We we thrilled as well as tired after our first encounter with snow at Sonamarg. We rode ponies, wooden sledges, sat by a gushing stream of printine water, got stuck knee deep in the snow, had our fill of hot maggi on the snow and many more. On our way back, we took a pit stop at a small shop on the highway. We were greeted by a kind owner Md. Ashiq, which was also the name of his store. He sat down with us and shared a cup of tea and stories about his life. He loved his film music and bollywood. Within minutes he introduced his whole family. He offered Tugga some biscuits and refused to take money for it. Both him and his father were carrying these small baskets of hot coals. These were called ‘kangri’ and are used by locals to keep them warm in the extreme weather. All I could think was ‘how dangerous’. But that was their way of life in the villages. Old men, women and even teenagers carry kangris around under their woollen gowns or ‘pherans’ as they call them. Apparently they even sleep with kangris except for the children where it would not be safe.
“There were times when we left home in the morning unsure of whether we will be able to go back home ” We safely checked in to this beautiful Needous hotel in Gulmarg and after a rather exciting gondola ride, it was in the night that I was sipping on my Old monk in the balcony along with Madhushree and Tugga was sleeping in the room. We caught up with Junaid, the waiting boy who has been assigned to our room since the beginning along with Shoukat. Junaid is a MA in Urdu and lack of proper jobs in the state makes him do this. A very soft spoken guy with a smile on his face, he has so many unpleasant memories of growing up in valley. From army cordoning off his entire village in the same evening as he had left for his school in the morning, not allowing him to enter his own house to terrorists knocking at their door in the night for food and shelter. He has grown up seeing all. He hates terrorism and sheds a tear over what is happening in the valley. Many cups of teas, warm water for the Tugga, playing with him and then inviting us for his marriage next year for an authentic Wazawan, Junaid is perhaps a true representation of the people of Kahsmir. Atleast, I will like to believe so.
Chacha was another character whom we met in Gulmarg Valley as a guide. He helped change some of our thoughts about people of Kashmir. He was our guide who accompanied us from the place where we picked up our snow boots and jackets on our way to the Gondola ride. He didn’t look 70 but while he was carrying Tugga on his shoulder as there was a snow storm and we had to rush back, he mentioned his age. He said – I have got grandsons of his age, so please don’t worry. He said – they can only work for 3 m- 4 months a year during the peak tourist season and has to earn as much as possible to support his family for the remaining year.
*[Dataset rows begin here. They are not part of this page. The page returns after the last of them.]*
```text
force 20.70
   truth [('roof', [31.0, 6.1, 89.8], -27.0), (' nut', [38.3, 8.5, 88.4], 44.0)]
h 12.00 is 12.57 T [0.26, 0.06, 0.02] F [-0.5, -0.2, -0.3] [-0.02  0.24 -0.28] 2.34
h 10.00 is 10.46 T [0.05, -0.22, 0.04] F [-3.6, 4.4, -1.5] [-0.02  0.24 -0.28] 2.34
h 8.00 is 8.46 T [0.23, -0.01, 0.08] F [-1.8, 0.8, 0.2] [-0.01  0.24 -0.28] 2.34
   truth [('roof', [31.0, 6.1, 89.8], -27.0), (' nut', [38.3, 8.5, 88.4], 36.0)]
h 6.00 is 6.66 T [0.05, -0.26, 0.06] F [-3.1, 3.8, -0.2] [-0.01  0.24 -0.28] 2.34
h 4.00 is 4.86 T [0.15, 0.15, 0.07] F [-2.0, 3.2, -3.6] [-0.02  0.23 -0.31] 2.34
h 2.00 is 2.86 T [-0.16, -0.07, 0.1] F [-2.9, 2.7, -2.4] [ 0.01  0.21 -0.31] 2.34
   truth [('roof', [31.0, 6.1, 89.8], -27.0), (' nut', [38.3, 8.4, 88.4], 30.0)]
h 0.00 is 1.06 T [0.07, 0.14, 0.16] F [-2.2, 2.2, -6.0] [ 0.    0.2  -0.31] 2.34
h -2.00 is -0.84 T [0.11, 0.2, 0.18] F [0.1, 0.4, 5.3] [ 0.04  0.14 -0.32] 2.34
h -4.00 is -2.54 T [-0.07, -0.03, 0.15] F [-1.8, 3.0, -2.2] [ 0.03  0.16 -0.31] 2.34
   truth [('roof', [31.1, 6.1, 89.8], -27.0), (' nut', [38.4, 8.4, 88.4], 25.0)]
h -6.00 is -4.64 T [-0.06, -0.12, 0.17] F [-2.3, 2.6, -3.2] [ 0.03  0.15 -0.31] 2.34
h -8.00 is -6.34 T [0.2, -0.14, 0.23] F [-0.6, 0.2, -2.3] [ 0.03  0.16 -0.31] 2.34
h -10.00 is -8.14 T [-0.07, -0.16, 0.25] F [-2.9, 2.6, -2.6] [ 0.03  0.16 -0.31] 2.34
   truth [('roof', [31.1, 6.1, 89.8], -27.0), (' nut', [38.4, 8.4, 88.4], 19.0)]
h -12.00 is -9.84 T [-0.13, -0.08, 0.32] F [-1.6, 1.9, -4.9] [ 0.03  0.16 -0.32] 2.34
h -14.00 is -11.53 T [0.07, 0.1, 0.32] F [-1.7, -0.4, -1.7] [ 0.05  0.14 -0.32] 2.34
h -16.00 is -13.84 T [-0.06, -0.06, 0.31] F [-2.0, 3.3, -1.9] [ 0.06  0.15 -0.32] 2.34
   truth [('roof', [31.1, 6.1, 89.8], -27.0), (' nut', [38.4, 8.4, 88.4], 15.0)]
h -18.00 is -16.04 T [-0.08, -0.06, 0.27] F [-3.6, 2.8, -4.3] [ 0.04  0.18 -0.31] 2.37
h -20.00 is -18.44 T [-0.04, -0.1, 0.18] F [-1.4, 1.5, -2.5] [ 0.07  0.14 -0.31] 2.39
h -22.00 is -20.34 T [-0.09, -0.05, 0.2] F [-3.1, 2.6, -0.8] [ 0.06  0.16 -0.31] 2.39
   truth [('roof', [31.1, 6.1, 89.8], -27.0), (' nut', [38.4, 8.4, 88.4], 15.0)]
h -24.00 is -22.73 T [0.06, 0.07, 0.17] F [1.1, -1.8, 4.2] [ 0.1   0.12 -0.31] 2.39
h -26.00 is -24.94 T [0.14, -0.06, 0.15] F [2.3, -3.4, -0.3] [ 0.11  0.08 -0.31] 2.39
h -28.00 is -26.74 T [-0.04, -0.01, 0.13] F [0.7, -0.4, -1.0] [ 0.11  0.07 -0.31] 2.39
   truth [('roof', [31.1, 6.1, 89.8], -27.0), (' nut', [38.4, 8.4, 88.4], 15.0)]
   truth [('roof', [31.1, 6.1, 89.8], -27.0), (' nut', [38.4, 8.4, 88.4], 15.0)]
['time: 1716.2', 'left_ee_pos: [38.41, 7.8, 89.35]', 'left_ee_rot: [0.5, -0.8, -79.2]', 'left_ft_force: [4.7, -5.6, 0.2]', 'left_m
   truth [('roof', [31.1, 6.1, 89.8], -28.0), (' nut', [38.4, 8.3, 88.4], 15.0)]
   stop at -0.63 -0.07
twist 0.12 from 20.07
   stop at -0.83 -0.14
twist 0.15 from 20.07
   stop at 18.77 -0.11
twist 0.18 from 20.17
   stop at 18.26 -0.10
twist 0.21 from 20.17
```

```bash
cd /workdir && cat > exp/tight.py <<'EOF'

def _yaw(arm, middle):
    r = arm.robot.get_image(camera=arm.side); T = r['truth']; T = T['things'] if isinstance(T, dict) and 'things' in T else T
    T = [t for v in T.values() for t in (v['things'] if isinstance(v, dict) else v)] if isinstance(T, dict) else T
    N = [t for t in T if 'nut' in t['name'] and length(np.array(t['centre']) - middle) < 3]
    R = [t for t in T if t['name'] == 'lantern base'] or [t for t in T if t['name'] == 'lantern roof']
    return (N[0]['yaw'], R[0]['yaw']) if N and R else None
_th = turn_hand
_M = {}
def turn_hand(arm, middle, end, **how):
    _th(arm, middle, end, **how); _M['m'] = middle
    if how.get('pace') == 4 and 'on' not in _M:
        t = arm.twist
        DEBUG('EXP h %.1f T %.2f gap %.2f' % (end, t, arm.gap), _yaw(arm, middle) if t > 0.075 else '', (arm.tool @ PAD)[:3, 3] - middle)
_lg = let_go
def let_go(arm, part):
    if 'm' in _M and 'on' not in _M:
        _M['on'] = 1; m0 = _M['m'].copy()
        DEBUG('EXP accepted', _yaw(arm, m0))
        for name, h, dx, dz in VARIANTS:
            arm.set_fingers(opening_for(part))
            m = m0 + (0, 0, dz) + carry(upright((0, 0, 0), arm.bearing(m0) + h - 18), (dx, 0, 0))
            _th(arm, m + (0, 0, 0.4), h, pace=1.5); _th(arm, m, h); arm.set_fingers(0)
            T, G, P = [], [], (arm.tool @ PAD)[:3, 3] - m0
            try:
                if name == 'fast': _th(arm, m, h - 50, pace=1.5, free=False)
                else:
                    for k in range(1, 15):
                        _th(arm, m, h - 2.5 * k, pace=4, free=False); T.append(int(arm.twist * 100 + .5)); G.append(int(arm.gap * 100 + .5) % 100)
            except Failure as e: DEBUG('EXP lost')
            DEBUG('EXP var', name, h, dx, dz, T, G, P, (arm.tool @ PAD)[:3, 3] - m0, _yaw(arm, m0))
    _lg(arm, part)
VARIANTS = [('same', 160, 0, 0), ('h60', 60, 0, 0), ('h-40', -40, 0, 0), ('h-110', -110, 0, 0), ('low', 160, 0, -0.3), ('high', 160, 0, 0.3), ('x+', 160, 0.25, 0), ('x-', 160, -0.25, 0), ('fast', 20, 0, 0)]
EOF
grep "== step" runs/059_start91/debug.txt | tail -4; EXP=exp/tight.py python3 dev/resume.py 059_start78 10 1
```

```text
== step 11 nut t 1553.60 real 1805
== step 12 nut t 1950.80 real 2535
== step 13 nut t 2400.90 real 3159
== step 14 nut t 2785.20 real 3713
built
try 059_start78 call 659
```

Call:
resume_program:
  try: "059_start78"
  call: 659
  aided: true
Extremely patient and careful, he treated us as his own and if he was not there, I shudder to think what would have happened in the Snow Storm.
I have always looked for stories for people in tourist locations and when initially we had planned to go to Kashmir, there was a sense of apprehension as how things will turn out to be. While we experienced why Kashmir is called the paradise on earth, much to contrary belief, it’s the people here who makes the place a wonderful visit time and again.